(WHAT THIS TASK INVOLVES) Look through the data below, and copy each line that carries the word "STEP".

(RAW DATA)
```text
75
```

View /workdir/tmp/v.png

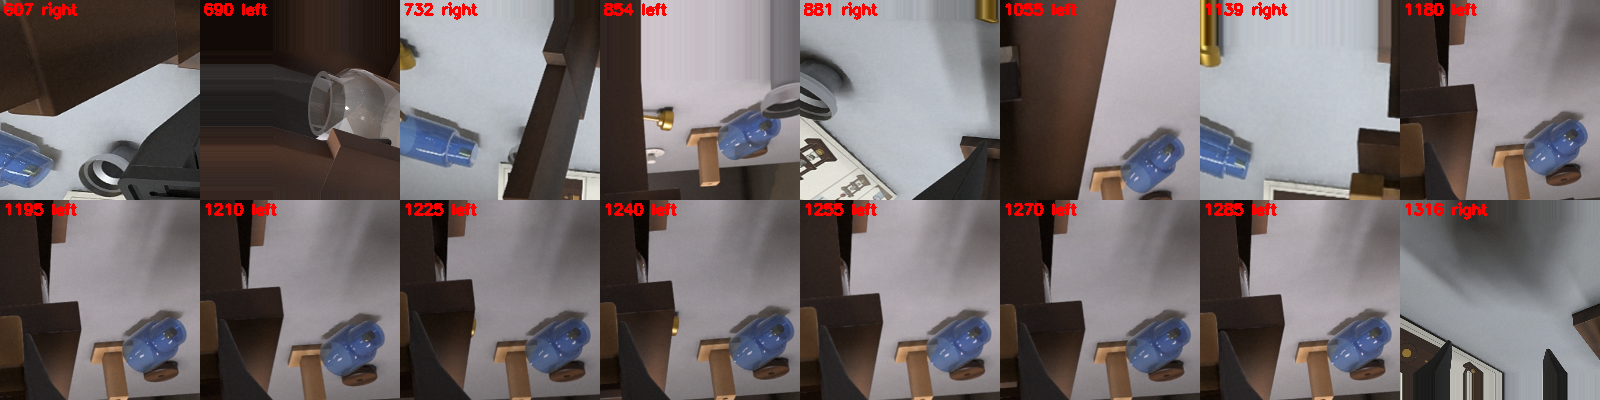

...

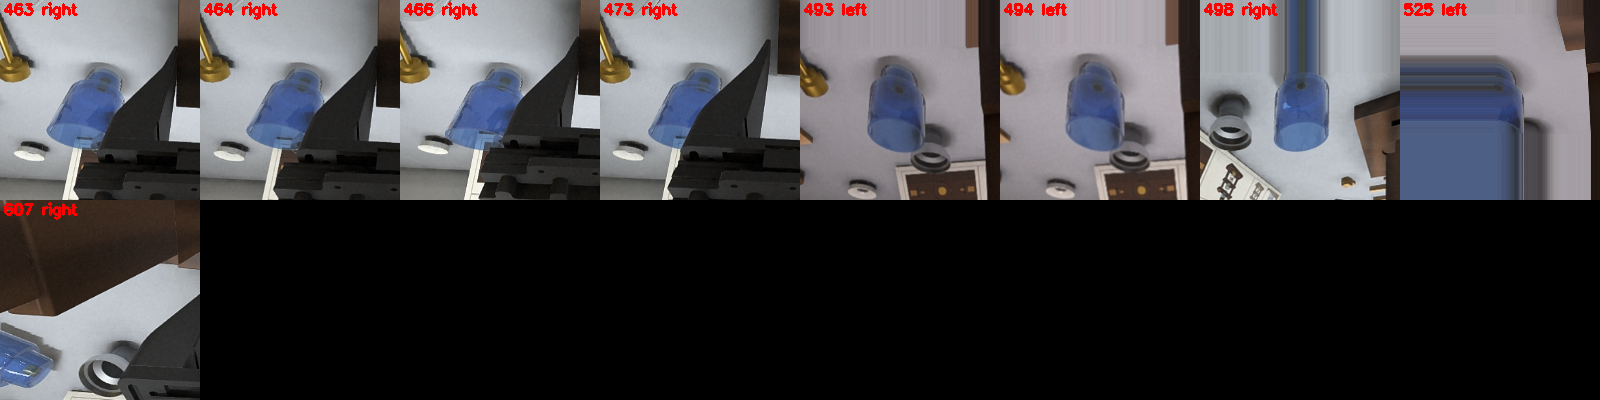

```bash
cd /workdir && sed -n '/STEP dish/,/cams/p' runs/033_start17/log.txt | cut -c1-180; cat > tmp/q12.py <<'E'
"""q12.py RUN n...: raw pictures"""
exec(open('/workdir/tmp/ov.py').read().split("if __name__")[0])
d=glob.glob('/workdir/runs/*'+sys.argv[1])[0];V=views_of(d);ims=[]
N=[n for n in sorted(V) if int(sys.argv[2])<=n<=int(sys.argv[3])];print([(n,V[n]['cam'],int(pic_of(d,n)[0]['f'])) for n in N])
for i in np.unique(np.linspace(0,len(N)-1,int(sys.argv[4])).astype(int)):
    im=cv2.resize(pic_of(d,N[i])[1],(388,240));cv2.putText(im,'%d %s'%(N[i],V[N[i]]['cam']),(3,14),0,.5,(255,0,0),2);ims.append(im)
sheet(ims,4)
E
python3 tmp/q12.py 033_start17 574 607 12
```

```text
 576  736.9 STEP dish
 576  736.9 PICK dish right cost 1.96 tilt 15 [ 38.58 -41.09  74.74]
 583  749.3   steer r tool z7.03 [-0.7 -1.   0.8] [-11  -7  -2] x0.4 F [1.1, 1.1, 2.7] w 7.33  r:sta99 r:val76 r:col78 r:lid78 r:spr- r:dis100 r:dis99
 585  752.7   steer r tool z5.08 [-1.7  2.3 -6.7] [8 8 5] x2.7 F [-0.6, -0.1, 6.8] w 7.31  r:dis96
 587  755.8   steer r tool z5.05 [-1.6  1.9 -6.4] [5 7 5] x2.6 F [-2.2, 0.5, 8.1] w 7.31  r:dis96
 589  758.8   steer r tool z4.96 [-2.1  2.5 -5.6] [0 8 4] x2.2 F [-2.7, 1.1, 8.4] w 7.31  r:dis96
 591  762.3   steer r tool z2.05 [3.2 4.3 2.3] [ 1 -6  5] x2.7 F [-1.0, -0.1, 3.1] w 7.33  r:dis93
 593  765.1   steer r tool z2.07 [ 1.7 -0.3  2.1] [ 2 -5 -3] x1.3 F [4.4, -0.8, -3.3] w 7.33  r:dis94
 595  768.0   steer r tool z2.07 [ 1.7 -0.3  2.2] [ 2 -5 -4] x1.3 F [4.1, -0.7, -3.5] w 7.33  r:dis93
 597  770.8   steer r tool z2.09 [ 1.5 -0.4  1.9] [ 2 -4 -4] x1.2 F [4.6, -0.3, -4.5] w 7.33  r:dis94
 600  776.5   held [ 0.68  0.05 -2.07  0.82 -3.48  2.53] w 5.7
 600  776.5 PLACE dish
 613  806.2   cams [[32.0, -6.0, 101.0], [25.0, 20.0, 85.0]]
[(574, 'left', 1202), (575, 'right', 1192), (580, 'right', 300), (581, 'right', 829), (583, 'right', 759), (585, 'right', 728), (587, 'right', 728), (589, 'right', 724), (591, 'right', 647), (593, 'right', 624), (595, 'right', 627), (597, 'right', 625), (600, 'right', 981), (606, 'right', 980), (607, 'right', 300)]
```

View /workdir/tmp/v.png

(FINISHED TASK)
cd /workdir && sed -n '/STEP dish/,/cams/p' runs/033_start17/log.txt | cut -c1-180; cat > tmp/q12.py <<'E'
 576  736.9 STEP dish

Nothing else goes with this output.